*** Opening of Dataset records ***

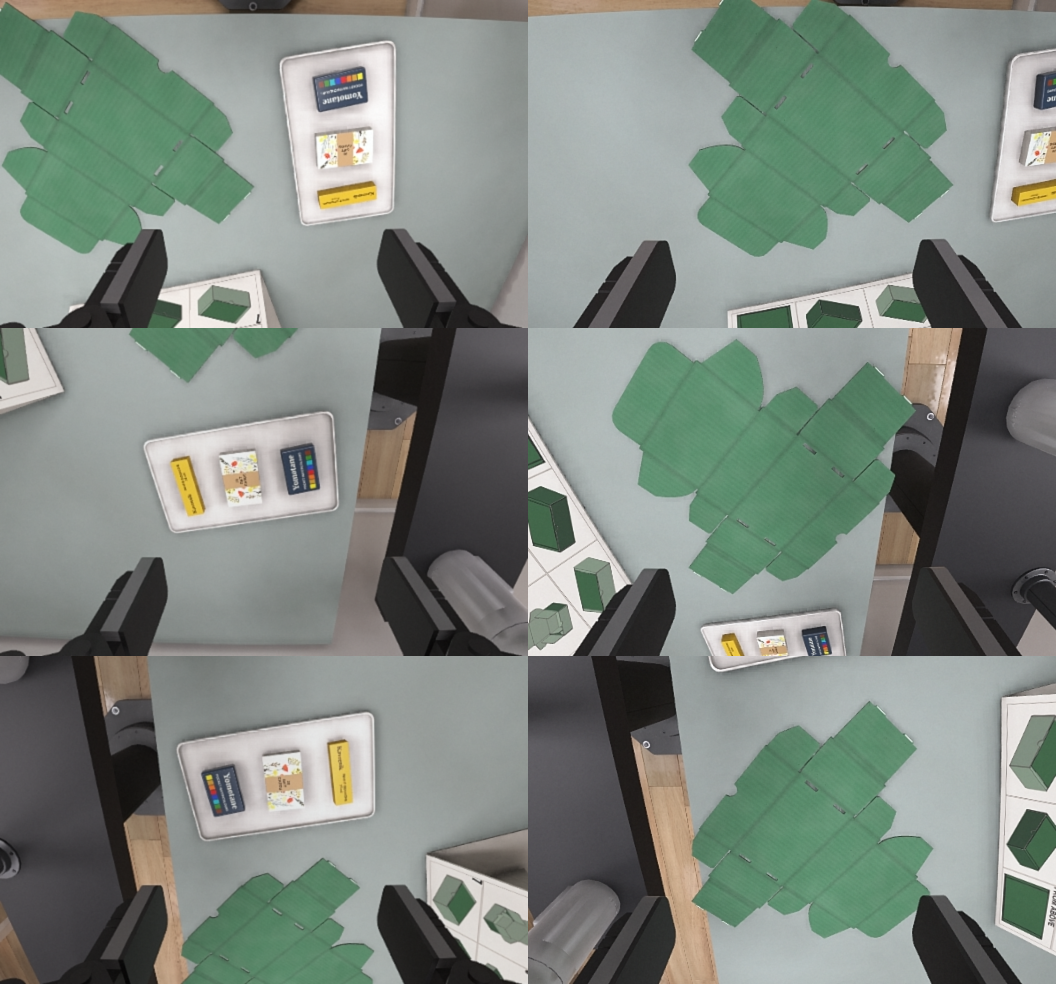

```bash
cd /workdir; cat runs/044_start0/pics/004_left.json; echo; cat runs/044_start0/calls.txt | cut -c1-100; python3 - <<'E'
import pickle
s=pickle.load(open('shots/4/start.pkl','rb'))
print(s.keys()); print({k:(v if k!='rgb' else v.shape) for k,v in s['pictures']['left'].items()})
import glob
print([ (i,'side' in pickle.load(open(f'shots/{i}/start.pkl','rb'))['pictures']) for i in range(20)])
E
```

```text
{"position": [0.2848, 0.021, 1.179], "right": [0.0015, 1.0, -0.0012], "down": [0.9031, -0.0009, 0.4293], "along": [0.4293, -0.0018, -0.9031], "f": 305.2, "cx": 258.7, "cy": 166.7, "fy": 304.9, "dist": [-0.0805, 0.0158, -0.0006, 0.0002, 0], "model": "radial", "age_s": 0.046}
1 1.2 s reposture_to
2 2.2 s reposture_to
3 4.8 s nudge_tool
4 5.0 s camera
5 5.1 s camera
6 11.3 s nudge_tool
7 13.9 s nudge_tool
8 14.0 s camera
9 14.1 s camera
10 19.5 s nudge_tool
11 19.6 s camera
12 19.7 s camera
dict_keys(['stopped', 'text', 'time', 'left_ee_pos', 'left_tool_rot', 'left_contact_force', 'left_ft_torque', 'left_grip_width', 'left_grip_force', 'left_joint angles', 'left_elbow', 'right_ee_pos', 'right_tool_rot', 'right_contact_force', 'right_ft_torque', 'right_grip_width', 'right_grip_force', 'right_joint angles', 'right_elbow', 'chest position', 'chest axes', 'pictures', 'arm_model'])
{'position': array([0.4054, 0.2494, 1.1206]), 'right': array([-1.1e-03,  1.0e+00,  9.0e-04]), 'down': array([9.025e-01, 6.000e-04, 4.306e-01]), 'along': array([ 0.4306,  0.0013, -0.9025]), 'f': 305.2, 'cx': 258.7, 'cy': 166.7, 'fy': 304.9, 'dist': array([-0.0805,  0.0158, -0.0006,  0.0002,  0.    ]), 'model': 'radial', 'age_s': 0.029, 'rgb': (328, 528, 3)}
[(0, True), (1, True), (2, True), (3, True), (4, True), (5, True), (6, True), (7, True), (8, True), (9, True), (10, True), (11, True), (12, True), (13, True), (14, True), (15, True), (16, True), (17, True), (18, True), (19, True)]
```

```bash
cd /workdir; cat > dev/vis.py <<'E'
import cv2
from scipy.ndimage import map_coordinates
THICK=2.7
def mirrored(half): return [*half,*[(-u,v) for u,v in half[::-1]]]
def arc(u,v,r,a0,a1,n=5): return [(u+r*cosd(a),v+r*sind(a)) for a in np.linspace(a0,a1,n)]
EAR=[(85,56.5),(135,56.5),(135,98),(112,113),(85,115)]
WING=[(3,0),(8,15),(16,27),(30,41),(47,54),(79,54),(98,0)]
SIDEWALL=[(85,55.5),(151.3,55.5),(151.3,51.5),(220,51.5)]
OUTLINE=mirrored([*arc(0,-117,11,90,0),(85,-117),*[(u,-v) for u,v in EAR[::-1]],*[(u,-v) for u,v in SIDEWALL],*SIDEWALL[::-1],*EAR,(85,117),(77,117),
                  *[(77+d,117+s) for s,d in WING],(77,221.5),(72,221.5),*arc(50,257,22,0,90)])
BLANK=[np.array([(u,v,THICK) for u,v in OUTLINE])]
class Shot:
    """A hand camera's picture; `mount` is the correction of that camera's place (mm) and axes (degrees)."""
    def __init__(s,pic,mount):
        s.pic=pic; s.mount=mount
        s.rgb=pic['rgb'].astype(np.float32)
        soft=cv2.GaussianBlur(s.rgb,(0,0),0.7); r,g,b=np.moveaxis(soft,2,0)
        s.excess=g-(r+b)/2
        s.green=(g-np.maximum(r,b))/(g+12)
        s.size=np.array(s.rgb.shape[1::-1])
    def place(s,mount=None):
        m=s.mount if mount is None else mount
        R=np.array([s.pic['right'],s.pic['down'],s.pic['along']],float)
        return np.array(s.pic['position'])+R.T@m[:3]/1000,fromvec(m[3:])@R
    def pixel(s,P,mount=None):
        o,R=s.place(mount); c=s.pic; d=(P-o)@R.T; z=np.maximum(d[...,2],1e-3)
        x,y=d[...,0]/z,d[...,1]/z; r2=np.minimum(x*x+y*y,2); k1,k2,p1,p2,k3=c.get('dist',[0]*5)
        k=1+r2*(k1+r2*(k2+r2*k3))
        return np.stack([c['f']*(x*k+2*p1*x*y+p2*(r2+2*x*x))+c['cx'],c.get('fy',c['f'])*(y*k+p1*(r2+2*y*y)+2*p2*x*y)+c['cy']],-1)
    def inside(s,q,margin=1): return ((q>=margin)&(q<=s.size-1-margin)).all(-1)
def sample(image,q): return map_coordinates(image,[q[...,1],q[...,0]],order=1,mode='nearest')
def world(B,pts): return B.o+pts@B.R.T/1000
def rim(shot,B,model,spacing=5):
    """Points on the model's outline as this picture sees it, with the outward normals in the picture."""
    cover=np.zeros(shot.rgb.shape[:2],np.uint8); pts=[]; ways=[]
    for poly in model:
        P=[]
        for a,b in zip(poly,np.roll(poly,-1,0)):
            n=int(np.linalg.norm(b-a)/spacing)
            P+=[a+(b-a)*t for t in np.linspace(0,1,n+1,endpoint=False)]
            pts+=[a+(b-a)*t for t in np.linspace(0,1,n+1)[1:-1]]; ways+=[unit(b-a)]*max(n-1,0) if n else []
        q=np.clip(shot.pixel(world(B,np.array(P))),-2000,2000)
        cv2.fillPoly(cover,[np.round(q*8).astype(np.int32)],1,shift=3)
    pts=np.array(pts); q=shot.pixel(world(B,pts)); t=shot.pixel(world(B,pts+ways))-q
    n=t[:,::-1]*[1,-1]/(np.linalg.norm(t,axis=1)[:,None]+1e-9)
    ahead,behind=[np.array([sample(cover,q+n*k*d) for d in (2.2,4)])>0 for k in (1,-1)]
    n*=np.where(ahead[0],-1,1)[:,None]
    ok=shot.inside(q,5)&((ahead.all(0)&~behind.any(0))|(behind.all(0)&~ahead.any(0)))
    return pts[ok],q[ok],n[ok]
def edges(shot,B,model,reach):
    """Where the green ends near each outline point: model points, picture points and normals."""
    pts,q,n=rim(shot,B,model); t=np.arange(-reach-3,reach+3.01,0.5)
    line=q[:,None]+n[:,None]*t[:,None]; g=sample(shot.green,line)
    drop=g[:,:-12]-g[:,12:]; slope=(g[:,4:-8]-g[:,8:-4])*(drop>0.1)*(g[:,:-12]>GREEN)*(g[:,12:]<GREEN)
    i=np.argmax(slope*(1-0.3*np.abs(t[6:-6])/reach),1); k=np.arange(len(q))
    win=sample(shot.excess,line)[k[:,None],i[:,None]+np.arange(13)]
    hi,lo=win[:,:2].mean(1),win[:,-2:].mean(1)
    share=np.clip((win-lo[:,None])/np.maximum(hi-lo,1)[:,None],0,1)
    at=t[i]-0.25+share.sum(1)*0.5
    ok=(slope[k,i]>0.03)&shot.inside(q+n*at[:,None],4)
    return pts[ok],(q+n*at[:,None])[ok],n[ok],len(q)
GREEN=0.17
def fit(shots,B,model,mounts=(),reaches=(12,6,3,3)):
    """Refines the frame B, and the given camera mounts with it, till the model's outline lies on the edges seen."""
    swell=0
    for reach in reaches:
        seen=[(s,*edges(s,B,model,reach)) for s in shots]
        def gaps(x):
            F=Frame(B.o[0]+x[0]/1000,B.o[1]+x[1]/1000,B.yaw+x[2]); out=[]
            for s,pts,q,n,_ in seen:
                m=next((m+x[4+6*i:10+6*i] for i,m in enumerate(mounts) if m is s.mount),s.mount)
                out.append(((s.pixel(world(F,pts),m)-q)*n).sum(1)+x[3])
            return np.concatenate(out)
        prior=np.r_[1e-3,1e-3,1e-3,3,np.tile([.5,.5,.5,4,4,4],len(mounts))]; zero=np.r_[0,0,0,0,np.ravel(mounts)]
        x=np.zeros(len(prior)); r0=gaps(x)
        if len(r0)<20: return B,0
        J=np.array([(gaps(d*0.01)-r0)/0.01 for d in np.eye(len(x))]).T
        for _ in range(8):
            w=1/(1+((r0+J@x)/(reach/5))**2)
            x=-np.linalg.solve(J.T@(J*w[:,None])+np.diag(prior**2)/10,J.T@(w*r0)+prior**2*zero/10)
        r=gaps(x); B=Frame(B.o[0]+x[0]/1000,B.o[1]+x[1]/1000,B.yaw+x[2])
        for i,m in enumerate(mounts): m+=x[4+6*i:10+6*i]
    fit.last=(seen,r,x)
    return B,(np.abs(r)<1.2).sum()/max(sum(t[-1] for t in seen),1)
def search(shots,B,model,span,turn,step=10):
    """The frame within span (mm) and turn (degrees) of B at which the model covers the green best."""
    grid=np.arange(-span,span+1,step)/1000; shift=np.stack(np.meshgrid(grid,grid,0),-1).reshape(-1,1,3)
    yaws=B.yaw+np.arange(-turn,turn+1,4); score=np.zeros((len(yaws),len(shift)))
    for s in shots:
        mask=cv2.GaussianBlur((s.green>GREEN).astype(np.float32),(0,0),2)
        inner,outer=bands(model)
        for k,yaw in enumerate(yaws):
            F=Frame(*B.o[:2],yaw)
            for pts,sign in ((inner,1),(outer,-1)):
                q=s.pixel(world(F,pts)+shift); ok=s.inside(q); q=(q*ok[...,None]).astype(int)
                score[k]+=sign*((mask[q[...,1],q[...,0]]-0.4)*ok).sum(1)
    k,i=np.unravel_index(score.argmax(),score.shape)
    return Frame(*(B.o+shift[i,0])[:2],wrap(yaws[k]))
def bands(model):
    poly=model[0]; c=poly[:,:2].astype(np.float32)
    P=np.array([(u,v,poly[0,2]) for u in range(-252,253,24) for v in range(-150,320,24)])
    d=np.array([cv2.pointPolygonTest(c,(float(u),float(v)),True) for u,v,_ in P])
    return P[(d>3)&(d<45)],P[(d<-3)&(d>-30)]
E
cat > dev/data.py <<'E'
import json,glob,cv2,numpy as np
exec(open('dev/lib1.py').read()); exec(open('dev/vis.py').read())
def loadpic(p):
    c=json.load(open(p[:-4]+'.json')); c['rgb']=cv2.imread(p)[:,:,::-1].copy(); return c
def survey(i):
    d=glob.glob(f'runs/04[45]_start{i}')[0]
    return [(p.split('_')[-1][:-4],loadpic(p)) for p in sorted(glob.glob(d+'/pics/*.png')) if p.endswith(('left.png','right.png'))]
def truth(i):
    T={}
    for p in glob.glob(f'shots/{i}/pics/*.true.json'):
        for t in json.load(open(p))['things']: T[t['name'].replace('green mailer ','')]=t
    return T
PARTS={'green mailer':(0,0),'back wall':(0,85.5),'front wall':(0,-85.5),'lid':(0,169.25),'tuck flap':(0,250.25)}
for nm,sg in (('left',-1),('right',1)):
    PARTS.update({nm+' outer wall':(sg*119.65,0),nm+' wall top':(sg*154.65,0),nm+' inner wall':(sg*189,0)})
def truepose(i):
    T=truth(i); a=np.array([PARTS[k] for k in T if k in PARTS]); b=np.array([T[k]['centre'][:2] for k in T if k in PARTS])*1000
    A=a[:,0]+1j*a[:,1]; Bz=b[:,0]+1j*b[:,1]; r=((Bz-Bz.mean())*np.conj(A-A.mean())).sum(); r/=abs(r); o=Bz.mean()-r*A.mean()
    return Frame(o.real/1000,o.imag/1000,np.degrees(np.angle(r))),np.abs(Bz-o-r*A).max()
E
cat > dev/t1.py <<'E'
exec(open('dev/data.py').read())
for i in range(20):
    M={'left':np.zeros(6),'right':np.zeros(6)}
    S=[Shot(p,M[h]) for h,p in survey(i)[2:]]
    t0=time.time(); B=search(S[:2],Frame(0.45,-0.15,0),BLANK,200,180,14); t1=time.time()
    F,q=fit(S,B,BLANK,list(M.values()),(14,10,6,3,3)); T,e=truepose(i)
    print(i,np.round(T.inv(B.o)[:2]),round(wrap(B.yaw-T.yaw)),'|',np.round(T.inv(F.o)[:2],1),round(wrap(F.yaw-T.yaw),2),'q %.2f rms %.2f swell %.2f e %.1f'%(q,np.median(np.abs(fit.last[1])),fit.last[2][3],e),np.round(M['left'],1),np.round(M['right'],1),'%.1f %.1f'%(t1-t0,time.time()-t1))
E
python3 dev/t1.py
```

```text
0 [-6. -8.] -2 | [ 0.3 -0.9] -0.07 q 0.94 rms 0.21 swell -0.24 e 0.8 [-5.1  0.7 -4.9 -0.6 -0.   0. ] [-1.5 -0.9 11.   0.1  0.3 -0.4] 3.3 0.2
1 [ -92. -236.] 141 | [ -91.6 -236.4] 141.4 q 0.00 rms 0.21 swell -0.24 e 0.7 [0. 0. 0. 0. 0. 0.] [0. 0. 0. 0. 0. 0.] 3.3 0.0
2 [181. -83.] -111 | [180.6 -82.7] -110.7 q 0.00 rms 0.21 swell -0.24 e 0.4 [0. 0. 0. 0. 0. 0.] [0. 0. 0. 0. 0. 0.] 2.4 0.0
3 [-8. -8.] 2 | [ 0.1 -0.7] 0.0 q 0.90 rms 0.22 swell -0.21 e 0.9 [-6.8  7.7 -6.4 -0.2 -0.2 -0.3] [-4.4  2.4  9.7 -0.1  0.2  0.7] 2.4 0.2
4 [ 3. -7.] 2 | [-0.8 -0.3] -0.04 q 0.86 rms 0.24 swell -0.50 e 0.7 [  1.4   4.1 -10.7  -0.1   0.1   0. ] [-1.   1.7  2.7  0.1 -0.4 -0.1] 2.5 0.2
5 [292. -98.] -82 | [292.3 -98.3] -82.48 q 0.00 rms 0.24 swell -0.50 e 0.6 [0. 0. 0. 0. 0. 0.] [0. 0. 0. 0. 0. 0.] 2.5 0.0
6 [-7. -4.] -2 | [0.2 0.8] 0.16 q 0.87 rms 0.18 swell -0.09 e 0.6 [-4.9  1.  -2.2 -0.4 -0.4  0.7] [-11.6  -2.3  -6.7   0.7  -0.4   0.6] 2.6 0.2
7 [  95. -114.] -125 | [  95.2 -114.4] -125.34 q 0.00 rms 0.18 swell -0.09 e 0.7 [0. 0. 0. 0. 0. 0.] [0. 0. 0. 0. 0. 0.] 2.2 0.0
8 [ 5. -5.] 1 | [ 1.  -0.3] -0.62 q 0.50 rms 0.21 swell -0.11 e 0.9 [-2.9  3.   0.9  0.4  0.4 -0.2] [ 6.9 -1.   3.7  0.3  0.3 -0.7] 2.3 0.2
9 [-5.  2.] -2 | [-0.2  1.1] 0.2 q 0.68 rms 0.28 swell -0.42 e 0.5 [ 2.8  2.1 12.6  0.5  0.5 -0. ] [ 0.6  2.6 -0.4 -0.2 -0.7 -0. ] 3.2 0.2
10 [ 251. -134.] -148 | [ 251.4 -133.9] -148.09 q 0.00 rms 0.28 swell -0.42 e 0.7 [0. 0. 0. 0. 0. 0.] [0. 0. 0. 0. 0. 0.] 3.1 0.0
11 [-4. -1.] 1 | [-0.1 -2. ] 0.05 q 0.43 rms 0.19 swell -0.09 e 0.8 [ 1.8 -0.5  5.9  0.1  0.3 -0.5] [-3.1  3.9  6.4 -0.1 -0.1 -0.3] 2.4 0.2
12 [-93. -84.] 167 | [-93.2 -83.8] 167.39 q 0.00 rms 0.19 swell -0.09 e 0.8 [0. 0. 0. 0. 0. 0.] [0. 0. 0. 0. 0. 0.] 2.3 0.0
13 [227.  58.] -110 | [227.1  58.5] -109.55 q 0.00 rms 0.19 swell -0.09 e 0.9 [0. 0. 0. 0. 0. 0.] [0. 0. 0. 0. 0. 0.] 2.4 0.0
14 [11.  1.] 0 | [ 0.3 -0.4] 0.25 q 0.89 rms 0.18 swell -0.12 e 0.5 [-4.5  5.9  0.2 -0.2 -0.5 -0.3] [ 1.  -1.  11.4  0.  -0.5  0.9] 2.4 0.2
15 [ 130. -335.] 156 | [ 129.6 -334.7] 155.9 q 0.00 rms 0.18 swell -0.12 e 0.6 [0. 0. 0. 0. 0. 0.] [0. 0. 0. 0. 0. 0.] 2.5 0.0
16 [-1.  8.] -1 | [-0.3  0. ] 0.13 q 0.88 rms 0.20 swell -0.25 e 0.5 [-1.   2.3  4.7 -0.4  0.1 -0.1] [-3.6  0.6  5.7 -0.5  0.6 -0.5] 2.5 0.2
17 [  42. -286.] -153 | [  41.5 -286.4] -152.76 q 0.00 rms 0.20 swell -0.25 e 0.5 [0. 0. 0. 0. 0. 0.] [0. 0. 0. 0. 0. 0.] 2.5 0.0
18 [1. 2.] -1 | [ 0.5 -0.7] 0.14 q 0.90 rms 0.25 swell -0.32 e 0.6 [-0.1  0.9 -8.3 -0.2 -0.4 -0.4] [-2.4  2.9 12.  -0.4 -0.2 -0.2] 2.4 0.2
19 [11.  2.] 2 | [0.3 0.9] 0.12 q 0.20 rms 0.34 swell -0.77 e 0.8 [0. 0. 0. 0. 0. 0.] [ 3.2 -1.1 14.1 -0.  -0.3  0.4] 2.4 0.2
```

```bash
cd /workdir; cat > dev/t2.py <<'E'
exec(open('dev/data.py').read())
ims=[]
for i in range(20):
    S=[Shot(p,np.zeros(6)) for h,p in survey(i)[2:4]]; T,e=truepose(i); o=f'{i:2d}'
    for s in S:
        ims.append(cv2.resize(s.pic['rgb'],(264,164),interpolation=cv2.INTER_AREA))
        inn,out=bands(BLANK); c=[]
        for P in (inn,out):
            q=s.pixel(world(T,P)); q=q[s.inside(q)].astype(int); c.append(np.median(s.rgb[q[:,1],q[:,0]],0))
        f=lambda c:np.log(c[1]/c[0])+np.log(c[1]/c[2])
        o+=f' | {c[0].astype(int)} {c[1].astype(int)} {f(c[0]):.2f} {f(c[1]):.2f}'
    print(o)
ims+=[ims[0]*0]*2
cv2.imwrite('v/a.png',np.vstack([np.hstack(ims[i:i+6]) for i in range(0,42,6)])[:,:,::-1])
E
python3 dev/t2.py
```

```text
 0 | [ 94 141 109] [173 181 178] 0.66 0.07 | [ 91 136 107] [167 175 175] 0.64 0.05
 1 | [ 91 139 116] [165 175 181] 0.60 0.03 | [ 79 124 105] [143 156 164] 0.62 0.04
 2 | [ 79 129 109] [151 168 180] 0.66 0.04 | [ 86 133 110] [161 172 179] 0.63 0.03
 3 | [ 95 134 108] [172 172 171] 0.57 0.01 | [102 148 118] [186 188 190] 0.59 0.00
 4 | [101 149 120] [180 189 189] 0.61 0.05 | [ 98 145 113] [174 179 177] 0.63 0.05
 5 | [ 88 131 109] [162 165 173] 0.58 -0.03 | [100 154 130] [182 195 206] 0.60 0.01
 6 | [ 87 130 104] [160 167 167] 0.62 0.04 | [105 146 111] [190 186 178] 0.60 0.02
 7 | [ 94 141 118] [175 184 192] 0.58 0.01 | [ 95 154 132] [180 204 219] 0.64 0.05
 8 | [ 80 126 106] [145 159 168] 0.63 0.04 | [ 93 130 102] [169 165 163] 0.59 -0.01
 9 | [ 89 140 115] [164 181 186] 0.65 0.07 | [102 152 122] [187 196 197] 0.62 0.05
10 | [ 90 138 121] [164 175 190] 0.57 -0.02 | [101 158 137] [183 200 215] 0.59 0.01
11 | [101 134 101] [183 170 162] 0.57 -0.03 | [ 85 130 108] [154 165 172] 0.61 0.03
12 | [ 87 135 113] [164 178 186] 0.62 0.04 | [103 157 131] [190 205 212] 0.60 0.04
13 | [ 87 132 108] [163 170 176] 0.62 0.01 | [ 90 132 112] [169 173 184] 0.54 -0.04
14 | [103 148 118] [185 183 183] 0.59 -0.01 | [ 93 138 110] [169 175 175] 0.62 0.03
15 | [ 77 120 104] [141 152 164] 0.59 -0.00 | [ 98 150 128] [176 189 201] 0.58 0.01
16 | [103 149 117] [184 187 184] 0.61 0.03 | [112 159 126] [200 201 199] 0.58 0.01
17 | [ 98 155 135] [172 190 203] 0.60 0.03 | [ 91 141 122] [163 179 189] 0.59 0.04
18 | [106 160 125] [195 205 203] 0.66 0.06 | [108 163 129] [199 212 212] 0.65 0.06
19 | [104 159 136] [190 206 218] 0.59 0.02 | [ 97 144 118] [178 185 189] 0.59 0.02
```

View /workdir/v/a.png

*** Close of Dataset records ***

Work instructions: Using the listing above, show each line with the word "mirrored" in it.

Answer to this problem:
def mirrored(half): return [*half,*[(-u,v) for u,v in half[::-1]]]
OUTLINE=mirrored([*arc(0,-117,11,90,0),(85,-117),*[(u,-v) for u,v in EAR[::-1]],*[(u,-v) for u,v in SIDEWALL],*SIDEWALL[::-1],*EAR,(85,117),(77,117),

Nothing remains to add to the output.